One local new outlet has already reported that in Panjshir Province in north-eastern Afghanistan, only 240 students sat the exam on 6 October, none of them girls. The number taking the exam was well down on previous years due to the non-participation of girl students, according to local sources.

In some cities such as Herat, in recent years, half of the Kankor candidates were female, rising to 59% in 2020. In more remote areas, the proportion was much lower, even before the Taliban takeover.

The local Pashto service of Radio Azadi reported that the Taliban government has allowed private universities to recruit up to 30% of the participants of the entrance exam, half of whom must be girls, on condition that classes for girls and boys are separated.

However, Kabul resident Mursal Saeed said not many parents can afford to send their children to private universities as the economy is in a shambles under the Taliban rule. “I may be lucky for now because my father has a private business and my uncles send remittances from abroad, but not every boy and girl can afford to pay the fees of private universities,” she said.

She went on to say that since the Taliban is not allowing women the freedom to pursue a professional career, this year’s Kankor did not feel very promising.

As it happens, the top student in the 2020 Kankor was Shamsea Alizada, a girl from the ethnic Shiite Hazara community. Alizada also dodged a life-threatening attack in August 2018 on the Hazara Mawoud Education Centre she was attending. While Alizada was not present at the time of the attack, many of her classmates were killed.

She sat the competitive exam two years later, securing an impressive mark of 98% – 353 out of 360 – to take the top position among some 200,000 students from all over the country. “I would spend up to 20 hours of my day studying for Kankor at home, school and the tuition centre, or traveling to and from these places,” the then 17-year-old told University World News in Kabul in September 2020.

Security concerns

Security continues to be an issue in the capital. Female students staged protests in Mazar-i-Sharif, capital of Balkh Province, in the wake of the Kaaj attack in Kabul, demanding better security and calling for the perpetrators to be brought to justice, according to videos filmed by the protesting girls and circulated on social media.

On 3 October, Taliban forces surrounded Balkh University in Mazar-i-Sharif and did not allow students to leave to take part in the protests, according to video footage. Some students were beaten, detained and threatened.

Other protests took place in Kabul, Herat and Bamiyan. Many of the protesters were female university students, led by women academics and teachers, who also demanded the reopening of girls’ high schools.

According to social media reports, hundreds of women marched from Herat University on 2 October. Witnesses said the Taliban shot at the women and grabbed at least one protester by her headscarf or her hair.

Dozens of female students from the Al-Biruni University in Kapisa Province, north-east of Kabul, protested on 4 October, according to other unverified social media reports.
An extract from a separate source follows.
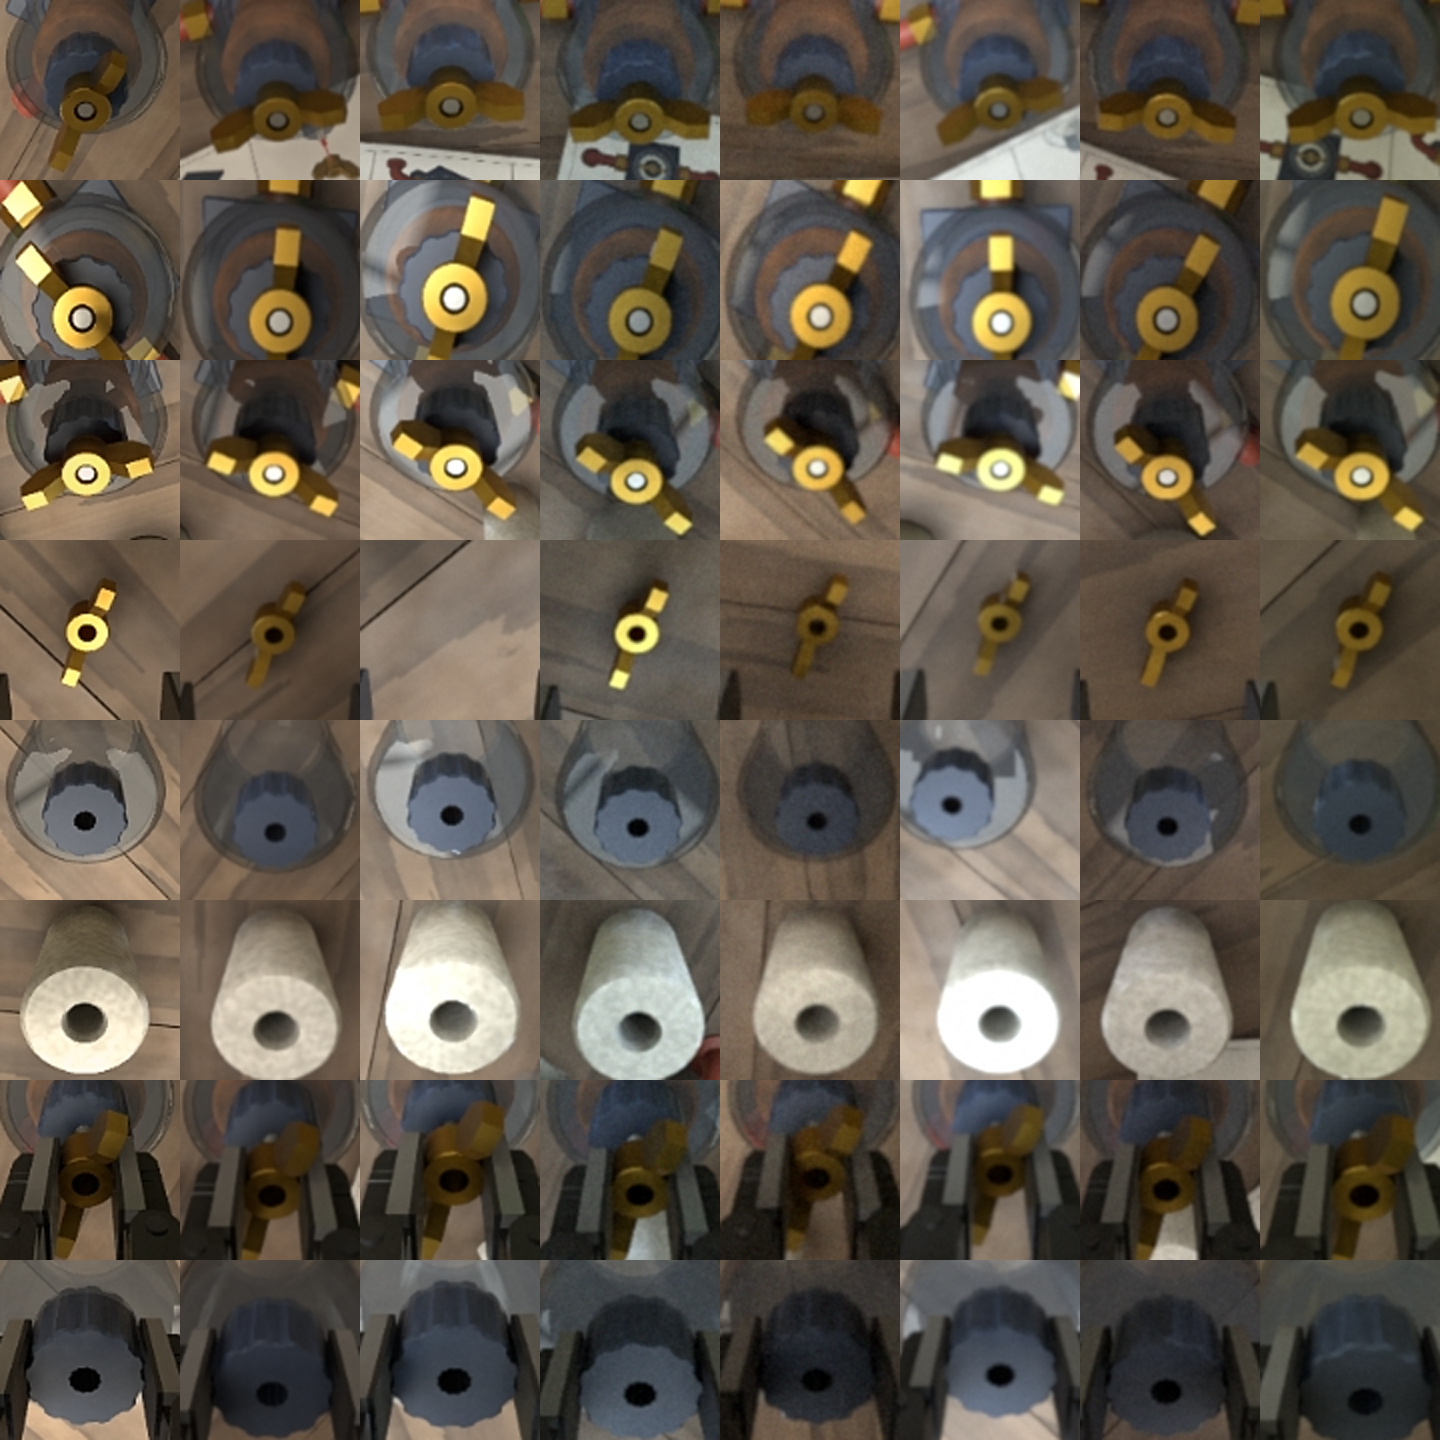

Kabul University lecturer Ruh Ullah told University World News security was on extreme alert in and around the campus since the horrific Kaaj attack. “There is a notable decline in the number of students showing up for studies,” he said, adding it was very likely that not many students would risk their lives going to the Kankor test locations in Kabul on 13 October.

Armed Taliban were patrolling inside and around Kabul University, the country’s biggest university, which witnessed a bloody terrorist attack two years ago, which left scores of students dead.